I´m sad to admit that over the past few weeks my visits to Plaza Mayor have become more widely-spaced. Uncharacteristically cloudy skies and sporadic dribbles of rain have made window-seats in cafés a more appealing prospect than bottom-numbing stone benches and, as a consequence, long afternoons of people-watching in the Plaza have been replaced by a brief stroll across the cobbles on my way home.
I certainly regret that the hours spent whiled away soaking up the ambience of the city´s centrepiece have been curtailed. The everchanging face of the square meant that every afternoon spent bench-side had a different vibe, each day defined by the assorted gaggles of tourists, the random rotation of street performers and the distinct mood imposed by the weather.
The last time I lingered there, about a fortnight ago, the square was buzzing with the jaunty swing of a jazz band. Normally afloat with the melodious tunes of accordion players, the plaza was alive with a relentlessly strummed, rythmic riff and the lively counterpoint of two saxes. Rare visiters to the square, the group injected an energetic, foot-tapping bounce. Of the street performers, some of the regulars looked distinctly put-out: a broad-bellied, heavily moustached violinist retreated morosely from the square, his violin resting over his shoulder, and a sullen-looking Spongebob Squarepants retired wearily to a bench, lighting a cigarette. Even Spiderman, normally the commanding, central figure of the square, had been relegated to a shaded corner, temporarily defunct.

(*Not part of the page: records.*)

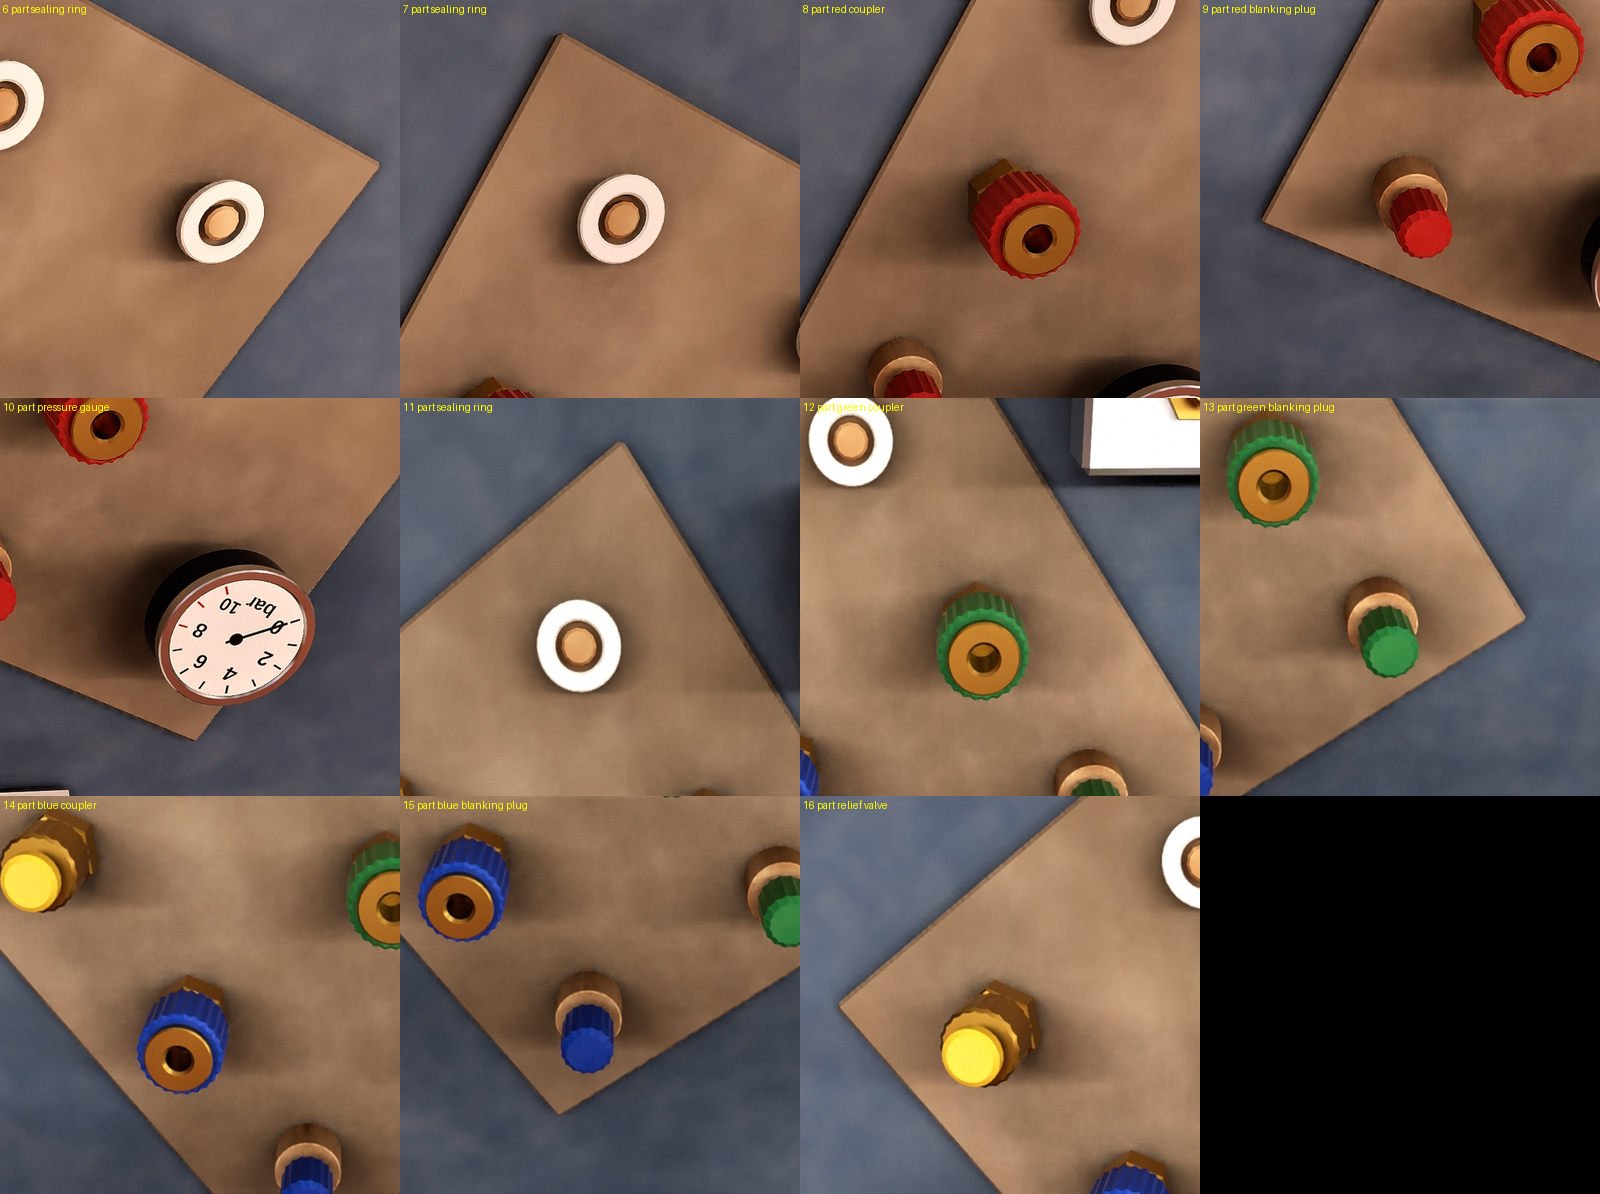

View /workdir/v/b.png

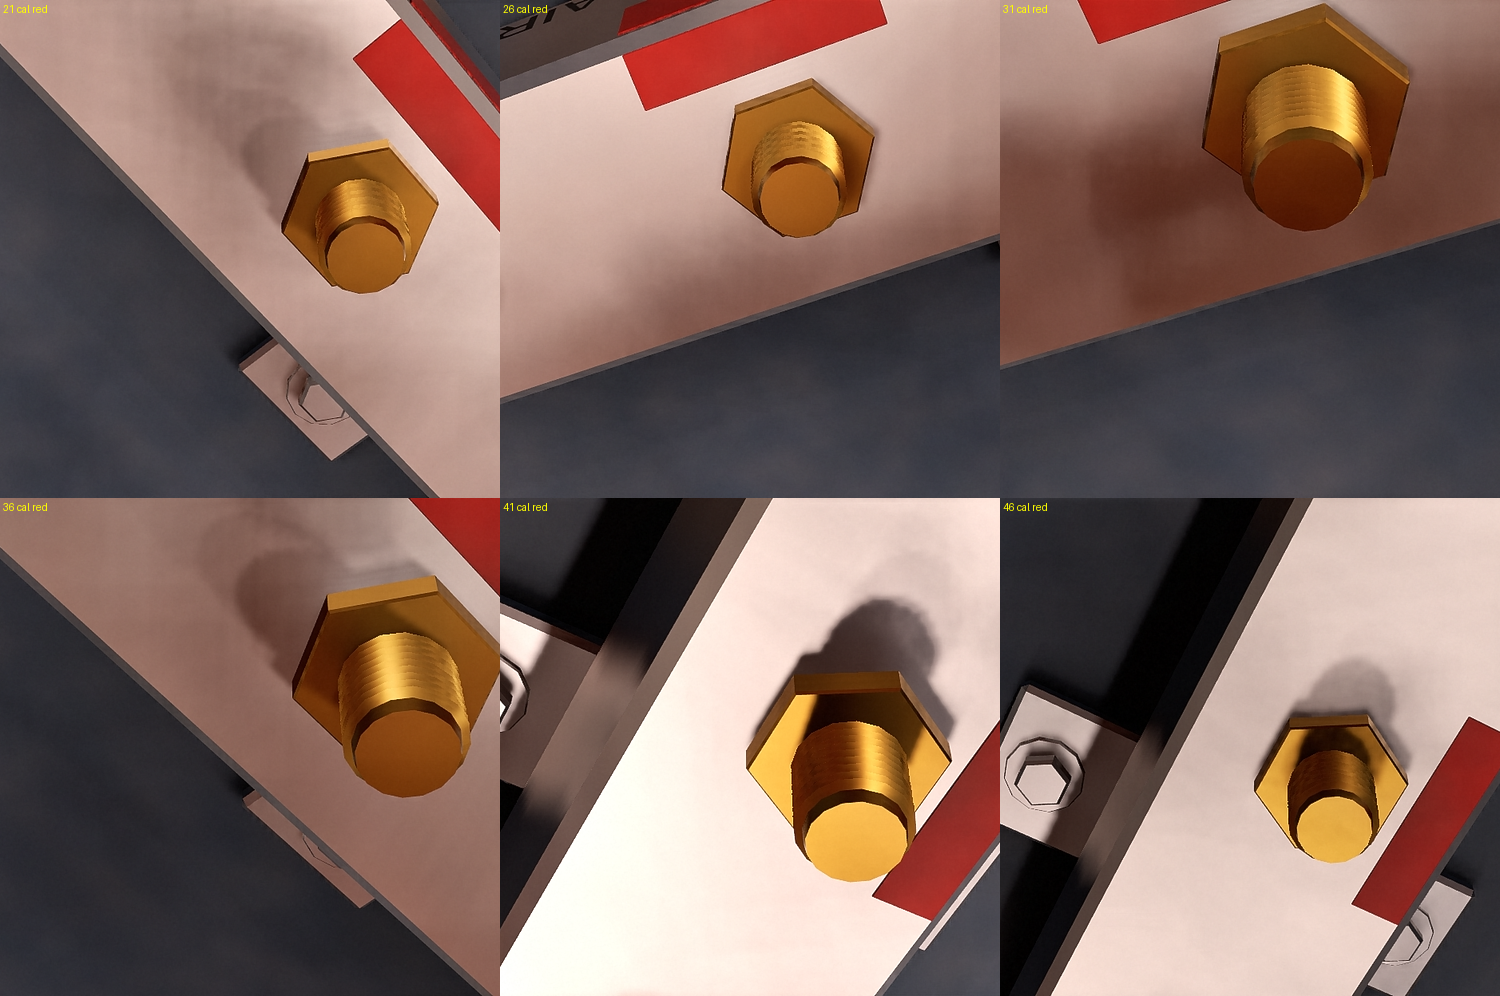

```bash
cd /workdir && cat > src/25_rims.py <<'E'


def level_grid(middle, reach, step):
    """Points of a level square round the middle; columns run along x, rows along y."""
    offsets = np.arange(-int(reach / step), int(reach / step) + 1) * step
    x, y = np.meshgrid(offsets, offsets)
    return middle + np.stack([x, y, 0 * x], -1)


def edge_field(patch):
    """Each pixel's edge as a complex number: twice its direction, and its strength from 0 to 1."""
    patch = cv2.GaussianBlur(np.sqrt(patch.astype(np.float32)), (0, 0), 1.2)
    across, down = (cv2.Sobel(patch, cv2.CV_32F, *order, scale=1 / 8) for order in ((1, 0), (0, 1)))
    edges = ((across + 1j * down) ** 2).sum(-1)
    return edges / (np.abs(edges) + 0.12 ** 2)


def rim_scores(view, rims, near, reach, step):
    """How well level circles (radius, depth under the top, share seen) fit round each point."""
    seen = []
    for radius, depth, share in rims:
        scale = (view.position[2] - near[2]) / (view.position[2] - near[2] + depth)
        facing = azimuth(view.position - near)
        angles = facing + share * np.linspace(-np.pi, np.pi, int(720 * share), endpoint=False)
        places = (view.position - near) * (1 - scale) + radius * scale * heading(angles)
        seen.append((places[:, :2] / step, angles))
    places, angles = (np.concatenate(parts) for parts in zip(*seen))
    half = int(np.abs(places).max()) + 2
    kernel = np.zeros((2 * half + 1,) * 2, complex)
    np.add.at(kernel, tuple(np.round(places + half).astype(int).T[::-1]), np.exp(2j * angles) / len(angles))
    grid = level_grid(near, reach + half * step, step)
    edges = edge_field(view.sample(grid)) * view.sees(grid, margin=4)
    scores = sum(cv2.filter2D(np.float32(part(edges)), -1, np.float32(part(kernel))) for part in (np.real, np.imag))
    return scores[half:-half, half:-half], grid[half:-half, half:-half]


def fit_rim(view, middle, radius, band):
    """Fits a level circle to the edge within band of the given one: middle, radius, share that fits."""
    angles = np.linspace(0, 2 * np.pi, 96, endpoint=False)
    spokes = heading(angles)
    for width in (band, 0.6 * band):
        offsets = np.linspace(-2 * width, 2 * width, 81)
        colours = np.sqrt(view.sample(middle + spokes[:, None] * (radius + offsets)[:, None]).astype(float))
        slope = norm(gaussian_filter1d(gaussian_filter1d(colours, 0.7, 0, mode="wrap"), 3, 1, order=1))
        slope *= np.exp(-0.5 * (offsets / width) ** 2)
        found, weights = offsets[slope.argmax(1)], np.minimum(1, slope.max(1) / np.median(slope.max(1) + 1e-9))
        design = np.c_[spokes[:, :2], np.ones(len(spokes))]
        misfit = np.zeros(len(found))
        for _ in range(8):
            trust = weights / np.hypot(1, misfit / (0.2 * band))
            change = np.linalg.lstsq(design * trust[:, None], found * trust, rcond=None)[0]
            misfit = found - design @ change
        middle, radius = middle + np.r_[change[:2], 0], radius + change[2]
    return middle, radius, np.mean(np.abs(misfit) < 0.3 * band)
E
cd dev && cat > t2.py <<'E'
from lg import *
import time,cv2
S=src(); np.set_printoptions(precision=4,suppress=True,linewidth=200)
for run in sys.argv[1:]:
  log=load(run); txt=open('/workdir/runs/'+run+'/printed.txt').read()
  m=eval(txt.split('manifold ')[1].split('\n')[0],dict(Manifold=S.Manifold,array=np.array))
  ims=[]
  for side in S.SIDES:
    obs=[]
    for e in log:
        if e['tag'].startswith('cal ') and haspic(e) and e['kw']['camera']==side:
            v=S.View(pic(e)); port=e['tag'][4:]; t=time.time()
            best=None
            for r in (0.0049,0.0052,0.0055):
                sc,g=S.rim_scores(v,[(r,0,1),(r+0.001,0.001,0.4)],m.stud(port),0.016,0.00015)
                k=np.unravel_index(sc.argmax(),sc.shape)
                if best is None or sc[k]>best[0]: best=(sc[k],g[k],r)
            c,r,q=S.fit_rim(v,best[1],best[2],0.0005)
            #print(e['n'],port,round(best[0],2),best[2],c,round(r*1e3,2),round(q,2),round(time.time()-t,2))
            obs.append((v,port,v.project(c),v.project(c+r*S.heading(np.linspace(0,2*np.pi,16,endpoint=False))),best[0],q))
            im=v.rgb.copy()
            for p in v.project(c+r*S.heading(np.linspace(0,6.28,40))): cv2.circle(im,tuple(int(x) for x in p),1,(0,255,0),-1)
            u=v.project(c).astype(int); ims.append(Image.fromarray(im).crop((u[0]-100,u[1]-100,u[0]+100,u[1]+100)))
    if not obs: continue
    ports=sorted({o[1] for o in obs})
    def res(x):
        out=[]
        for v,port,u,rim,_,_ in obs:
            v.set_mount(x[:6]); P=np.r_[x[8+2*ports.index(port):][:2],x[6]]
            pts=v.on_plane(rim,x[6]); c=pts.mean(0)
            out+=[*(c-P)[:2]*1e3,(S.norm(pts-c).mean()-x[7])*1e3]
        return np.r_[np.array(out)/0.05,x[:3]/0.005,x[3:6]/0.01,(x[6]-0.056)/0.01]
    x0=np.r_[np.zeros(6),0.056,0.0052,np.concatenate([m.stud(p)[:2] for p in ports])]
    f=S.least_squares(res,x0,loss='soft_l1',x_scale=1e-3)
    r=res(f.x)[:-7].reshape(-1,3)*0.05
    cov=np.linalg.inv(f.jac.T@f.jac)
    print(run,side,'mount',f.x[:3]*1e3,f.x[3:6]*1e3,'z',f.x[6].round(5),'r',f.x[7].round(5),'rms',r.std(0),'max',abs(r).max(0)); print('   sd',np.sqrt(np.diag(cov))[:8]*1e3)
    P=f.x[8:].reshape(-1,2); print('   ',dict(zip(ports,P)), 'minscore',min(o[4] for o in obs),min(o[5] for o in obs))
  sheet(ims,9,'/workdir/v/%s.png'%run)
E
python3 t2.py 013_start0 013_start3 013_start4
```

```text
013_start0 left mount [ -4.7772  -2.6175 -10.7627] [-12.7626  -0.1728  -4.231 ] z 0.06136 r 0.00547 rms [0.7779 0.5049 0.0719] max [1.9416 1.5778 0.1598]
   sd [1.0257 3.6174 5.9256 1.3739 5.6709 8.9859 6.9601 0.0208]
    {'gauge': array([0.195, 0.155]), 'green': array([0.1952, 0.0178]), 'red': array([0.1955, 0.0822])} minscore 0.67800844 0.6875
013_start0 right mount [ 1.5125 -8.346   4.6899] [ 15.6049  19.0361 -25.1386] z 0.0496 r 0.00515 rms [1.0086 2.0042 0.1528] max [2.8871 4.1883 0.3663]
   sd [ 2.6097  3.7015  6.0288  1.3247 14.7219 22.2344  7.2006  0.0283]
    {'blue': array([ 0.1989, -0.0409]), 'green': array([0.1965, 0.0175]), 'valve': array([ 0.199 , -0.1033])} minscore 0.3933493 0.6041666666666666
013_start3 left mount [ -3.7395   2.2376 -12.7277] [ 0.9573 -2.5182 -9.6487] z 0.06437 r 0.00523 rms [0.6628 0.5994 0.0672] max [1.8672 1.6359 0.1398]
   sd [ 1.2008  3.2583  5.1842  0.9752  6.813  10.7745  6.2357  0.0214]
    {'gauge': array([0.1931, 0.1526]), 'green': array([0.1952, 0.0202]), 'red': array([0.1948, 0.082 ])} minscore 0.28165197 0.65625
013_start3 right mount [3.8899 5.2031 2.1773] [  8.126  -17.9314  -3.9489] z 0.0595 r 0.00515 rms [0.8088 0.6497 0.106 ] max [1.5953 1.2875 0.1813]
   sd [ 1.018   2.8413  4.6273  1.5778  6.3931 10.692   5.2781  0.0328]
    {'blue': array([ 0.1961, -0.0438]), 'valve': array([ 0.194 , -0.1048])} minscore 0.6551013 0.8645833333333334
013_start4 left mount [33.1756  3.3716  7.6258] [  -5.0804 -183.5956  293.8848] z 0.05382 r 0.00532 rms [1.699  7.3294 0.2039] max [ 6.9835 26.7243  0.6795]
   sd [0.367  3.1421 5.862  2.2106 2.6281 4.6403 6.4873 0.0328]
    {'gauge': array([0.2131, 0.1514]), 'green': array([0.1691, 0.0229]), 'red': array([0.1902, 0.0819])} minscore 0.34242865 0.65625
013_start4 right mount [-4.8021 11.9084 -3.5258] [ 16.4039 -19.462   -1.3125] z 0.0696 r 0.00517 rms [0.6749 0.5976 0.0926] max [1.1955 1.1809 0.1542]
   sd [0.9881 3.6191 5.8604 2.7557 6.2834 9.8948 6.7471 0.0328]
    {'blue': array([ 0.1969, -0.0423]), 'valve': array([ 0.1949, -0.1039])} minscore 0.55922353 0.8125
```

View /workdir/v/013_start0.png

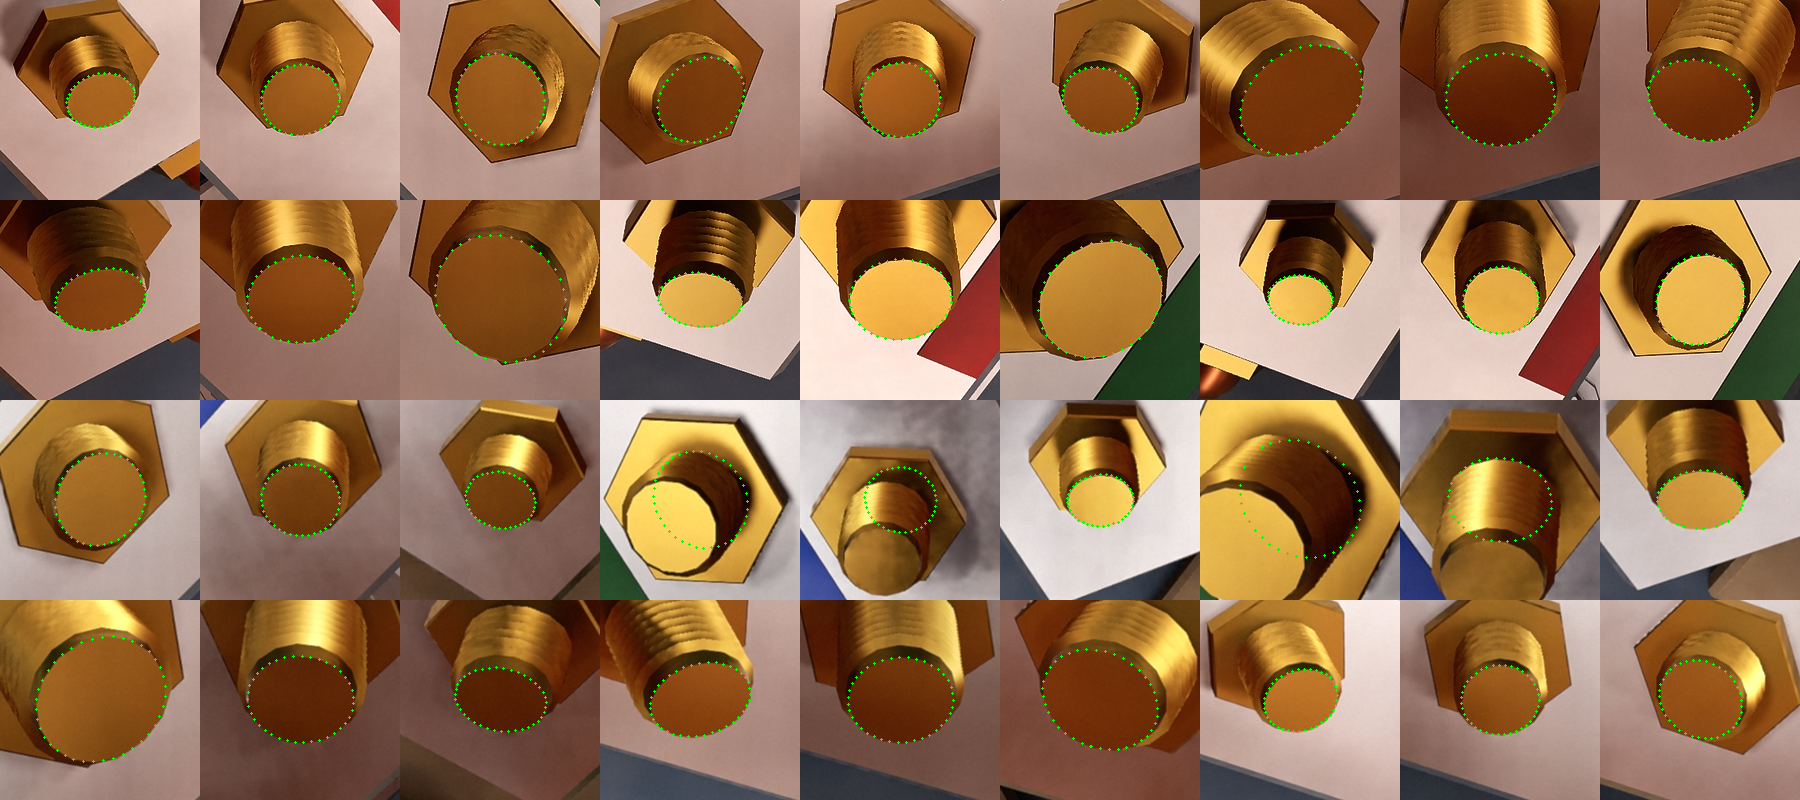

On subsequent visits, when I hurriedly skirted the Plaza en route to class, I did not see the jazz band. However, neither did I see Spiderman. His habitual corner remained empty, his hulking figure nowhere to be seen. Usually such a reliable presence in the square, the absence of his distinct, rotund silhouette was poignant. Given that the last time I saw him he had been uncharacterically unanimated, I started to worry.
Granted, there were an abundance of logical explanations for his temporary absence - perhaps he had wondered off to get a sandwich as I had passed, or had simply taken a day or two off with a bout of flu. However, I struggled to imagine Spiderman tucked up in bed with a snotty nose and a temperature. In fact, it was difficult to imagine the-man-beneath-the-suit at, making it all too easy to dismiss any rational reasoning. I began to fear that he had finally tired of Plaza Mayor and so taken his unique business elsewhere. At first glance he may appear to be something of a peculiarity, out-of-place alongside the majesty of the square. However, his unwavering occupation of the square has cemented his position as an essential resident. For me, he is an essential personality in the Plaza, a defining idiosyncracy of the square. It seems to lack something when he´s not there.
However, my fears were extinguished last Saturday when, with a free afternoon and a forecast of “sunny spells”, I gratefully returned to my favoured bench. Even before I had passed under the arched entrance to the Plaza I could hear the welcomingly familiar bellows of, “Now, scaaaary... now, seeexy!”. Spiderman had returned, and was in his element. As I watched that afternoon, he never paused from his personna. A day of non-stop business, he worked through his trademark repertoire of postures without pause for breath. Contesting a relentless flow of business, on one occasion he didn´t even bother to roll down his mask and stub out his fag before coraling an unsuspecting tourist into position - I am sure that a weathered, overweight Spiderman miming flight with a fag hanging from the corner of his mouth made an illustrative picture of the streets of Madrid.
When I had been seated for about half an hour a group of 16 American señoritas meandered into the square, each sporting a red, silk sash declaring that they were on “Sarah´s Hen Weekend”. Spiderman made a beeline for the group. He ambled slowly towards them in broad, easy steps, and paused a few metres away. Rolling back on his heels, his back slightly arched, belly potruding round and proud before him, he spread his arms wide, palms open, in a welcome gesture. Though a giggly and somewhat apprehensive group at first, being an expert at his trade he had soon coaxed them into semi-circle around him. With his audience in place, he lowered himself awkwardly to his knees in theatrical mock worship of the bride, his heavy belly grazing the cobbles. After, having won over the sceptics in the group, he struggled laboriously to his feet and began authoritatively herding the group into collective poses.
As I walked away, his booming bellow fading into a distant rumble, I smiled to myself. The ringmaster had returned!